Fake Live Recordings

It’s always the same: Friday night, listening to music, and getting inspired to post a thread about what I hear. This time it’s Gram Parson’s wonderful swansong album Grievous Angel, and it has the “Medley Live From Northern Quebec, Cash On The Barrelhead and Hickory Wind”. This is quite obviously faked, with mixed-in applause and audience noise (much bottle smashing, too ;)), but it’s fun (I love Gram’s and Emmylou’s yodel at the end of Barrelhead). Of course that’s a common style, the pseudo-live recording on a studio album. What comes to mind is Stg Pepper’s Hearts Club Band, the blending into With A Little Help… If I’d dig deeper in my mental musical archive, I could come up with more examples, but I decided to let the Dopers do the hard work. So, what else is there? I can’t think at the moment of a whole fake live album, but I bet they exist (the Beach Boys’ Party album comes close, but that’s not quite the same thing).

Bennie and the Jets by Elton John has audience sounds and reverb mixed into it to give it a live feel.

Some say that Kiss: Alive is not as live as we once thought.

^ Typo just beat me to it. I knew it would be one of the first to be mentioned- it’s a popular live album that gets a lot of criticism for overdubbing and more.

Well, that’s not quite what I was going for, I think the “prettied up” live album is even more common (notable examples: Get Yer Ya-Ya’s Out and If You Want Blood), but what I had in mind were tracks completely and obviously recorded in a studio, prepped up by audience tracks. But I guess there’s somehow a continuum between those examples.

ETA: just thought about the fact that Frank Zappa’s way of recording maybe represents the best example for this continuum.

The Butthole Surfers’ John E. Smoke does what you’re asking about.

Rolling Stones Got Live if you want it has two fake live songs. They have disowned it.

Eagles Live has the distinction of being named the “most overdubbed live album in history” by the Rolling Stone Record Guide.

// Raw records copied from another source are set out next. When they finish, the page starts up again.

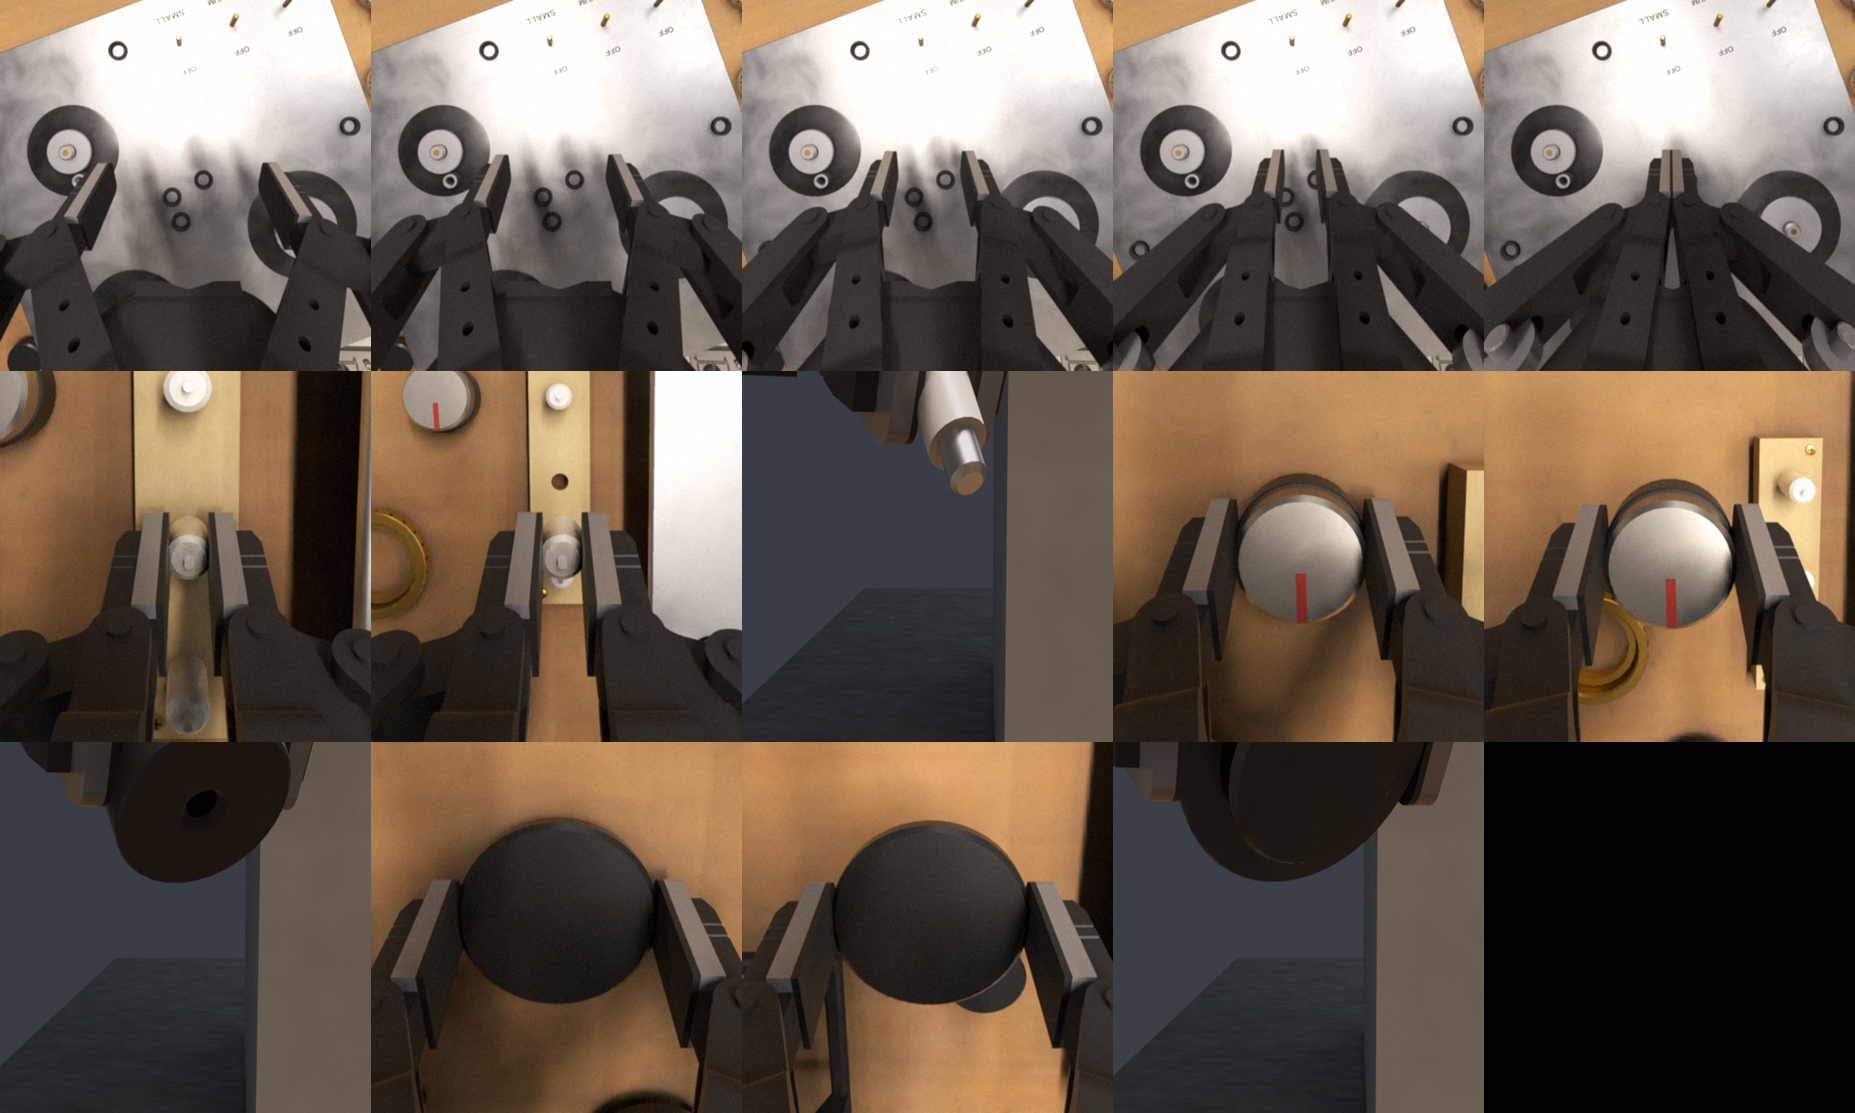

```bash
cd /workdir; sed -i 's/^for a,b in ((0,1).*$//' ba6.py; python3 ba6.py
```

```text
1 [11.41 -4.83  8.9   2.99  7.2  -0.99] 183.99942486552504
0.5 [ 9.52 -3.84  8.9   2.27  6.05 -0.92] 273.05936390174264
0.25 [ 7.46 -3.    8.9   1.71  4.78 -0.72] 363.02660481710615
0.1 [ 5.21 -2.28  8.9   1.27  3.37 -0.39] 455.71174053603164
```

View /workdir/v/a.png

Zappa has done the opposite of the OP’s question quite a few times, cannibalising live recordings for tracks to use on ‘Studio’ records. His openness about pulling together actual ‘live albums’ from multiple shows is another permutation, but it seems that a number of artists have done this quietly, as seen by websites like this one, which painstakingly goes through the bootleg tapes to work out exactly which recordings comprise the Led Zeppelin live records.

Glancing through my collection, a few ‘fake’ live records:

  • Thirteenth Floor Elevators LIVE: I understand this is entirely studio demos with fake cheering overdubbed.
  • Slayer - Live Undead; I think this is also entirely studio recordings, and the audience response is hilarious to track.
  • Metallica - Garage Days Revisited (b-sides to Jump In The Fire) was also studio demos.
  • Iron Maiden - Remember Tomorrow (live) - a weird one - it was always explained as being from an Italian show which was the first show that new singer Bruce Dickinson performed - when the original tape of the show surfaced, it turned out it wasn’t that at all, and it seems it’s an overdubbed version from the earlier EP ‘Maiden Japan’.

Ray Stevens had plenty of songs with obvious, fake audience noise mixed in, particularly canned laughter.

Jackson Browne’s Running on Empty.

The anti-example would be Through the Fire by Hagar Schon Aaronson Shrieve; recorded completely live (with some minor overdubs) but the audience noise was mixed out.

Def Leppard’s “Stagefright” is a studio recording with added audience cheers for effect.

Johnny Rivers didn’t even make a studio LP until his third one out. He was the house band at the Whisky au go go.

Is it? I’ve always thought this album was an amalgam of studio tracks, backstage recordings and live snippets, mixed together. For example, isn’t the second half of “The Road” a real live recording, edited in after the studio part?

Joe Jackson’s Big World is another example for that. The audience was specially requested to hold back with noise and applause.

More than Stop Making Sense? I find that hard to believe.

According to Sammy Hagar Van Halen’s Live:Right Here Right Now was completely rerecorded in the studio over the audience track.

On the Charles Mingus album “Presents Charles Mingus”, he makes a big point of introducing all of the songs and telling the audience to please keep quiet and to not even clink the ice in their drinks because they need absolute silence. Of course there was no audience present, but I thought it was an interesting concept.

From memory, the Residents Live in Japan apparently had audience reaction added by their using the applause, etc. from recordings made at previous Residents gigs.
I’d have to check the sleeve notes to see if the applause was for the same songs or not, but my Residents vinyl is buried deep in a cupboard…

Please don’t mock me… :wink:

At the end of Ricky Martin’s studio-recorded song “María,” a few seconds of cheering-crowd noise are edited in. It l’s a really stupid way to end an otherwise great song.